Ear to the Ground by Rathrobin
▰ Rplktr (aka Łukasz Langa) recorded half an hour using the Awake script, which comes as part of the Monome Norns musical instrument. It’s sparkling and lightly percussive. Just listen as the patterning unfolds.
▰ Embedding here won’t do it justice, so if you do use Instagram, check out Jorge Colombo’s (instagram.com/jorgecolombo) — specifically the short films he posts. The “NYC2” batch, for example, are black and white snippets, shot in cinematic horizontal mode — field recordings that evidence the keen eye and ear I’ve admired for decades.
December 31, 2022
Scratch Pad: Brazil, ASMR, Guðnadóttir
I do this manually each Saturday, usually in the morning over coffee: collating most of the little comments I’ve made on social media, which I think of as my public scratch pad, during the preceding week. These days that mostly means post.lurk.org.
▰ I watched Terry Gilliam’s Brazil for the first time in forever and it is more than ever one of my favorite movies. Bonus points for using the same song over and over in different arrangements.

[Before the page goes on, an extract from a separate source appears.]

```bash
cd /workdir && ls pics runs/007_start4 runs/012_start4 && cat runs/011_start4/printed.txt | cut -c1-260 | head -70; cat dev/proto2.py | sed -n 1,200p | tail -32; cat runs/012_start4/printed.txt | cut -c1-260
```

▰ Morning sounds: house creaking gently now that the heat is turned on, distant vehicles droning by blocks away, cars right outside rushing atop streets newly slick with rain, the pneumatic releases of a city bus as it comes to a stop and then starts off again
▰ I’d like an ASMR recording of the fake typing sound that is employed by phone menu voice user interfaces when the institutional narrative needs to signal that data is being processed and it may take a moment
▰ I have a feeling I’ll be listening to the new Hildur Guðnadóttir score, Women Talking, for the rest of the year — which, yeah, is only a day and a half, but still.
December 30, 2022
Screwy
My doorbell photograph backlog runneth over. Here’s one. What struck me about this specimen was the notation that reads “door chime” in small yet capitalized letters. I can’t tell if it’s merely a product component, or also intended as an instruction. The rusty old screw is so large that it ends up closer to the words than is the button they seem to be intended to align with. They’re also smaller than the name in the logo of the manufacturer, NuTone Scovill (the two companies became one when, in 1967, the latter, which was founded in the early 1800s, bought the former, which was founded in 1936). One other comment: the damage and discoloration around the busted button makes sense due to use over time. Less so does the ring around the screw — is that just rust, or was it actually mistaken by countless visitors for a button itself?